20  If the Government is to develop clear and agreed methodologies for identifying areas of high priority, these must also be effective in identifying areas of low priority. Further, the Government should not prevaricate on this issue: if it decides to prioritise some areas of research it should come clean about which areas of research will see reduced investment. (Paragraph 111)

21  The Department for Business, Innovation and Skills should consider long-term investment returns when it considers strategic priorities in international partnerships. (Paragraph 114)

22  Curiosity-driven research is a key component of a successful knowledge-economy. We strongly endorse the view that increased focus in applied research and industrial follow-through should not be at the expense of blue-skies research, which is one of the UK's greatest strengths. (Paragraph 117)

23  It is unlikely that the Science and Society consultation will contribute substantially to "a new strategy for the UK": most of what has been said was either predictable or already government policy. However, we will watch the work of the Expert Groups with interest. (Paragraph 126)

24  We welcome the Government's commitment to consultation. It would be helpful if the Government was clearer about the reasons for each consultation and what was at stake. This would make the process more worthwhile for all concerned and would remove the feeling of 'box-ticking' that so often accompanies consultations.(Paragraph 132)

25  In the case of the strategic-priorities debate, the benefits of a fast-moving process have been countered by a lack of coherence. Launching the debate with a Green Paper or something similar would have given a focus to the debate that was sorely lacking. We acknowledge that this would have elongated the timeframe for the debate, but since the intention was always for an on-going debate, this should not have been seen as a problem. (Paragraph 133)
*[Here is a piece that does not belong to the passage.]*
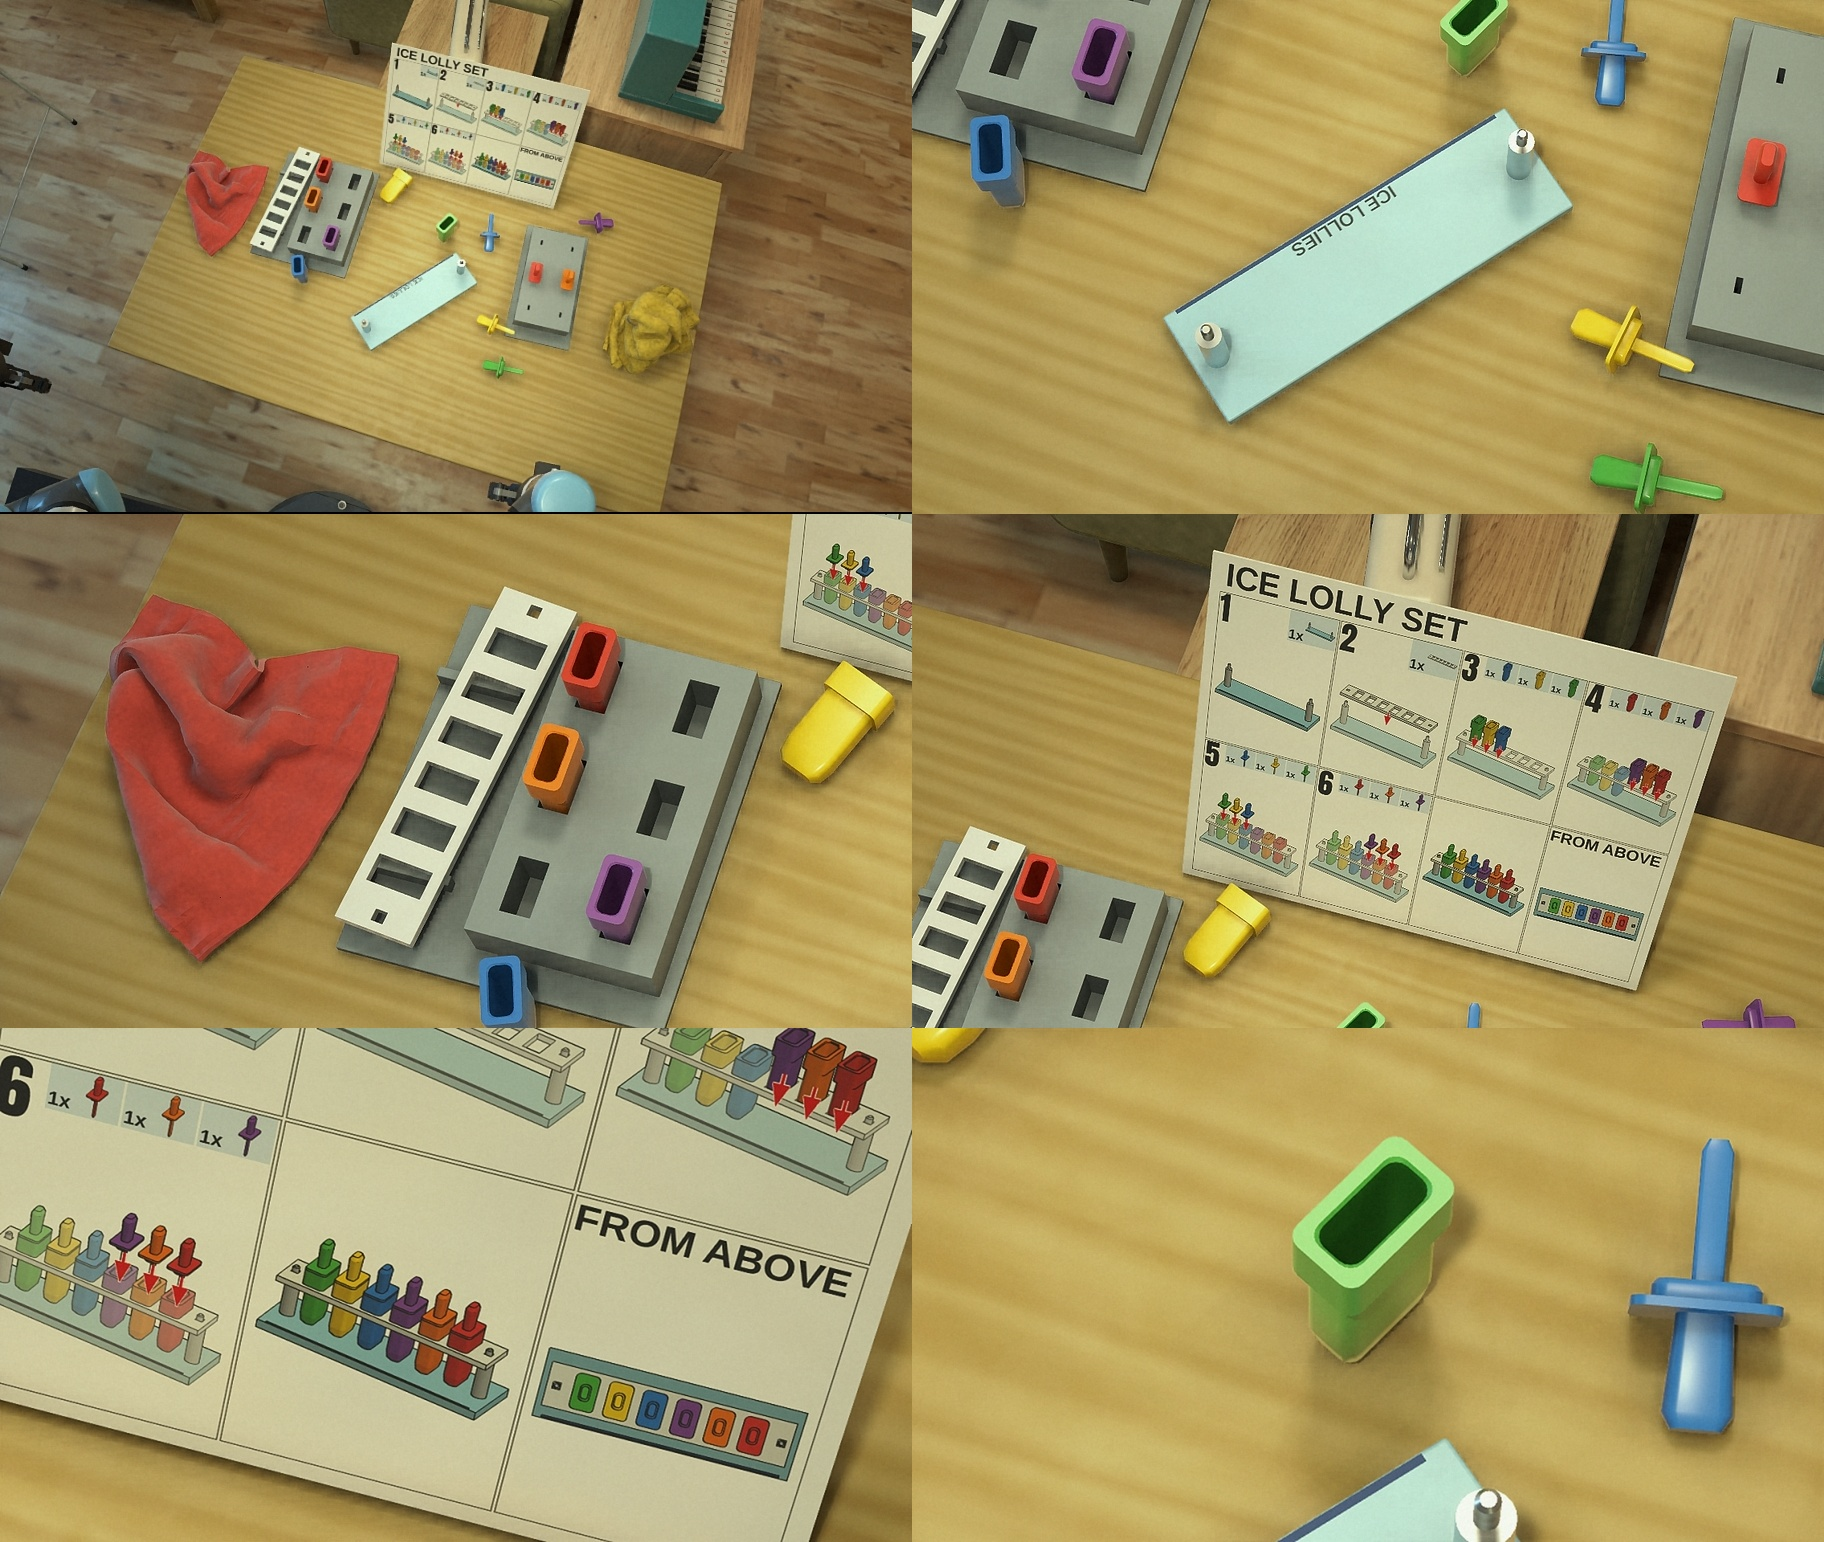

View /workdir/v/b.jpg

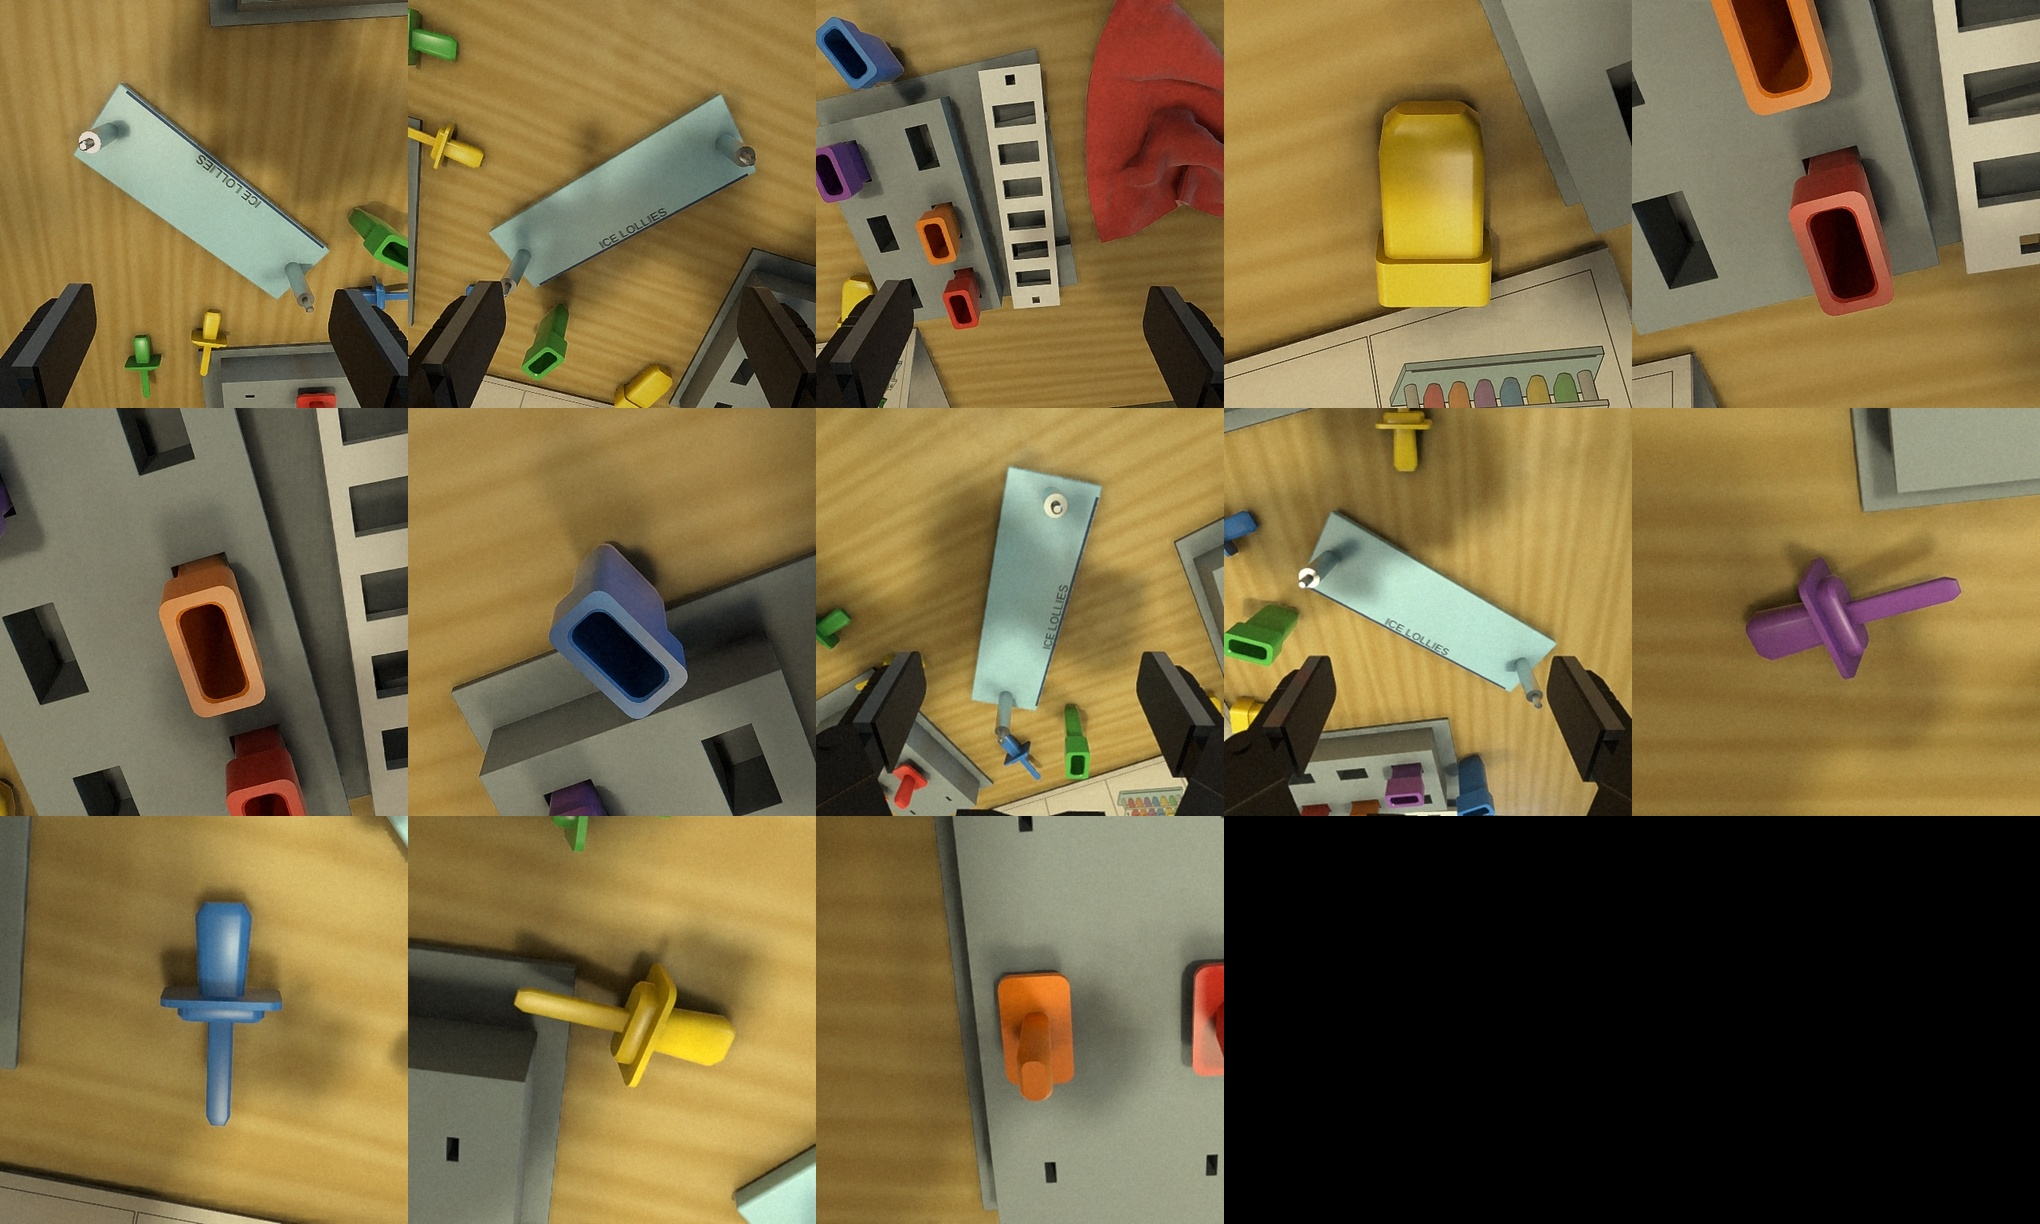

26  Any debate on strategic science funding should be put in the wider context of the role of science and engineering in the economic and social wellbeing of the UK. The 2004 ten-year science and innovation framework was successful in focussing attention on the importance of science and innovation. We now suggest that the UK needs a 'national science and engineering strategy'. The Government should spend the last two-years of the ten-year framework (2012 and 2013) reviewing the science and innovation framework and consulting on a new strategy that will set out the direction of travel for science and engineering within UK plc from 2014 until 2024. (Paragraph 137)

The Haldane Principle

27  The 2009 Budget Research Council savings have had an impact on the way that Research Councils allocate their funds. While this cannot be regarded as dictating 'detailed decisions', it is not 'over-arching strategy' either; it is somewhere in between. (Paragraph 155)

28  These 'savings' are in reality a strategic influencing of research funding streams. Whether or not it is the right thing to do is open to debate. But, either way, the Government should communicate clearly what it is doing and not label them as something they are not. (Paragraph 156)

29  To conclude, we are in favour of the idea that researchers are best placed to make detailed funding decisions on the one hand and, in principle, we support the Government to set the over-arching strategic direction on the other. However, it is necessary for the Government to spell out the relationship between these two notions for a broader funding principle to be of any use. (Paragraph 157)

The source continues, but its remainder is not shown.